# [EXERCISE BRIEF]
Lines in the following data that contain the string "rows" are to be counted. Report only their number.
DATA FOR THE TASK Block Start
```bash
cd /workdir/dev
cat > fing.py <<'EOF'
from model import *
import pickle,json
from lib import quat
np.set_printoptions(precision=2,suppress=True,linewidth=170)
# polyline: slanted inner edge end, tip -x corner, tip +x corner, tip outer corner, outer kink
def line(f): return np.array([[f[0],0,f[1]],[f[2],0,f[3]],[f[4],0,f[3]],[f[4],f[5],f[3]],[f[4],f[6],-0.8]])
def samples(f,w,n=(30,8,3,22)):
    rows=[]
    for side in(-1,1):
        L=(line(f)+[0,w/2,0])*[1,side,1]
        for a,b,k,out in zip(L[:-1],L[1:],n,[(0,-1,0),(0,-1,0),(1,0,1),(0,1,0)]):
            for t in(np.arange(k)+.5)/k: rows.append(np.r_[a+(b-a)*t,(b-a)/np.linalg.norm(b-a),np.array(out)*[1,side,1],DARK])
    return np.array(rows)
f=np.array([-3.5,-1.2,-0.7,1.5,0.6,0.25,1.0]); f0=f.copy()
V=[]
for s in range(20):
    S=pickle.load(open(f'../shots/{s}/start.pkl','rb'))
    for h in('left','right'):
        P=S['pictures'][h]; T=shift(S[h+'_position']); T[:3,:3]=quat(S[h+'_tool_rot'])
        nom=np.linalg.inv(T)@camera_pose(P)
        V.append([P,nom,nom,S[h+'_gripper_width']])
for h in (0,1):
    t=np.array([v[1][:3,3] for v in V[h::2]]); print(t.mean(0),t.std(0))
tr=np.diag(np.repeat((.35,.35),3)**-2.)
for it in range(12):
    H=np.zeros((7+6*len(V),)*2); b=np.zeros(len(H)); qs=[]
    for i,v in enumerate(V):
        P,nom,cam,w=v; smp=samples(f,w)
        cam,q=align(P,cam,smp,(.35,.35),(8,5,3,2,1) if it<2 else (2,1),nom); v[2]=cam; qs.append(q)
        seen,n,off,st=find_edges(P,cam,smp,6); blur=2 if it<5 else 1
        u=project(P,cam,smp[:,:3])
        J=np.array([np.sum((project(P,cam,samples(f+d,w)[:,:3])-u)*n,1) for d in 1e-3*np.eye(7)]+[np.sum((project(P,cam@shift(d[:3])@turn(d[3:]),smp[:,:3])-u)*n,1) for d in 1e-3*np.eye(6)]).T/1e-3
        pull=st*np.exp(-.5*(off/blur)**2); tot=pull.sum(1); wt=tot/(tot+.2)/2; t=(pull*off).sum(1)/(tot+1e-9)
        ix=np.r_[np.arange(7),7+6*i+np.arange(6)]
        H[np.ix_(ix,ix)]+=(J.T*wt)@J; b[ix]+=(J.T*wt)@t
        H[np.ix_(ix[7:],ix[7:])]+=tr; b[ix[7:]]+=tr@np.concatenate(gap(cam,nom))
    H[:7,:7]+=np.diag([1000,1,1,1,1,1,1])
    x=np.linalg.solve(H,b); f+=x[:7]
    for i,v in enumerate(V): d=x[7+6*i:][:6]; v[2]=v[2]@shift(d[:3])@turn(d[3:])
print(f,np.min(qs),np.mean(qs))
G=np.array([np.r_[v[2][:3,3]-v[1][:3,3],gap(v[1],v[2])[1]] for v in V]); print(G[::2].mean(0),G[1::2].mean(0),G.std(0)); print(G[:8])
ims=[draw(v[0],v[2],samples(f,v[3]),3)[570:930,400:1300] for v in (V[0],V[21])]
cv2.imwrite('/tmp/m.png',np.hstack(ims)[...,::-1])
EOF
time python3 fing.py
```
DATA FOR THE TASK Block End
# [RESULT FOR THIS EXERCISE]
3